For the unbanked, the stakes are different but equally compelling. Remittances – which exceeded $900 billion globally in 2024 – carry average fees of 6.62% worldwide, with some corridors reaching 10% or more. Working families lose billions annually to these costs. When a domestic worker sends $500 home, losing $50 to fees represents not inefficiency but genuine hardship.
The convergence becomes clear: the same technology solving institutional inefficiencies can address human exclusion from the financial system. Blockchain networks processing transactions for fractions of a penny with 3-5 second settlement times serve both institutional treasuries and individual remittances equally well.
Real-world stress tests prove blockchain's dual utility. In Argentina, where inflation reached 236.7% by late 2024, both institutions and individuals are embracing digital assets out of necessity. Data shows 61.8% of Argentina's crypto transactions now involve stablecoins — not as speculation, but as economic survival tools preserving purchasing power against peso devaluation.
This crisis-driven adoption reveals blockchain's fundamental value proposition: removing dependence on fragile intermediaries and national monetary systems. Whether you're a fund manager hedging institutional exposure or a family protecting savings, the infrastructure provides the same essential service: stable, borderless value transfer.
The infrastructure exists. Modern blockchain networks have processed tens of billions of operations, serving millions of accounts worldwide. The technology handles institutional scale while remaining accessible to individual users.

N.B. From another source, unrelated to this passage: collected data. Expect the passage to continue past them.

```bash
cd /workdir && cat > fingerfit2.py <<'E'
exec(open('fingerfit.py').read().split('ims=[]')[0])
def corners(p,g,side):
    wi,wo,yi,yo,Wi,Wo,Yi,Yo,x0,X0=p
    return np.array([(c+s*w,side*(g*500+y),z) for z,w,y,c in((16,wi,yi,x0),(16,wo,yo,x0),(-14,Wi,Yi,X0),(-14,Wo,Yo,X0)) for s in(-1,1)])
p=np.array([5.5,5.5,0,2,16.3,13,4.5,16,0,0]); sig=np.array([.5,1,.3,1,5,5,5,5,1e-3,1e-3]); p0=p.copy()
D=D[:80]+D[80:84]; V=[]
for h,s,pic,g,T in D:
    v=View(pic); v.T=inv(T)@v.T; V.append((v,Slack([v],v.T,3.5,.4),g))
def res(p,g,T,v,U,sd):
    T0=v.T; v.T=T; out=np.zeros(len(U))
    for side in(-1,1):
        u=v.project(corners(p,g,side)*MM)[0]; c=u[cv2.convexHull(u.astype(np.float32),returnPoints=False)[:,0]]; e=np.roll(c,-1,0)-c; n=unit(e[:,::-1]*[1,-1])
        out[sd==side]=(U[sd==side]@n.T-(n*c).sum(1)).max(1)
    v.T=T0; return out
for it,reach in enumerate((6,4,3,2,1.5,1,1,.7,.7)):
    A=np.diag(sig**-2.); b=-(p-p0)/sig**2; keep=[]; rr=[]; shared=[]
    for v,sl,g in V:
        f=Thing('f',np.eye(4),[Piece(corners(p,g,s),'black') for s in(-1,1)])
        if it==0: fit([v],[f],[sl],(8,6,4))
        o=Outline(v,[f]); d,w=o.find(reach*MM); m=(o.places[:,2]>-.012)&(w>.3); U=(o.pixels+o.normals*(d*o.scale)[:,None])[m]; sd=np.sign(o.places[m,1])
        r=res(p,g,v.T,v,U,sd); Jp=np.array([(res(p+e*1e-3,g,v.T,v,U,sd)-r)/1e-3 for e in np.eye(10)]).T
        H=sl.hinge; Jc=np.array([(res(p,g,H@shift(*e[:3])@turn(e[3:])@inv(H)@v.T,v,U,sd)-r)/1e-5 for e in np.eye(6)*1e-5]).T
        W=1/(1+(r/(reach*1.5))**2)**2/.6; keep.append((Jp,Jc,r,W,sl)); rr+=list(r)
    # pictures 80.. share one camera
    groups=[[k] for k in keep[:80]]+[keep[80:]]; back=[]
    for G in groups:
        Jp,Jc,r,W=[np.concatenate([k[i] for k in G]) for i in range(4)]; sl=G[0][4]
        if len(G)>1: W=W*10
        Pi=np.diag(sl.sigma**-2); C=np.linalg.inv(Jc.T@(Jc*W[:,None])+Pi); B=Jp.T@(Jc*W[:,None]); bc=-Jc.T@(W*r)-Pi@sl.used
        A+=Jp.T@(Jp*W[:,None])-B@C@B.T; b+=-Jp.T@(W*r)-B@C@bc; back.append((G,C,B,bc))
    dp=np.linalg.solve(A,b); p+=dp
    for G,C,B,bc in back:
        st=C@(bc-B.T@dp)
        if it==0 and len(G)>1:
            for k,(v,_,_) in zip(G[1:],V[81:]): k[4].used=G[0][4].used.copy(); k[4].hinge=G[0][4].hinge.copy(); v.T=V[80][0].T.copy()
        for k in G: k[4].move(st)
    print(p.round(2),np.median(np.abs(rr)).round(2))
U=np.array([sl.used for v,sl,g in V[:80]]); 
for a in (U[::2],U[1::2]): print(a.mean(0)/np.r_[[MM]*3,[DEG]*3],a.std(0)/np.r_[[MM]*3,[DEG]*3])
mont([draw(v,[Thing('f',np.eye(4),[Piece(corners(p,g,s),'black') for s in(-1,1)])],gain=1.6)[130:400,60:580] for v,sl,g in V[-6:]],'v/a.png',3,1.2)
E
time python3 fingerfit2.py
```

But actualizing blockchain's full potential requires intentional design for both audiences. This means building interfaces sophisticated enough for institutional treasury management yet simple enough for first-time users. It means creating compliance frameworks that satisfy regulatory requirements while preserving accessibility for underserved populations.
Success requires partnerships spanning both worlds – working with established financial institutions to build robust infrastructure while partnering with mobile money operators, community organizations, and fintech companies serving underbanked populations. The goal isn't choosing between efficiency and equity, but achieving both simultaneously.
Blockchain's unique promise lies precisely in its ability to serve these seemingly different constituencies with the same fundamental infrastructure. The networks enabling pension funds to tokenize assets can help farmers access credit. The rails facilitating institutional settlement can deliver humanitarian aid directly to refugees.
As builders, our responsibility extends beyond technological capability to purposeful implementation. We must ensure that institutional adoption strengthens rather than supplants financial inclusion efforts. We must design systems that leverage institutional resources to extend access rather than create new barriers.
The infrastructure for borderless, frictionless value transfer is ready. The regulatory frameworks are evolving. The institutional adoption is accelerating. Our success will be measured not just by efficiency gains in existing systems, but by how many people we bring into economic participation for the first time.
The choice we make today determines whether blockchain becomes another tool serving the already-served or the bridge finally connecting everyone to the global economy. Both institutions and the unbanked are counting on us to get this right.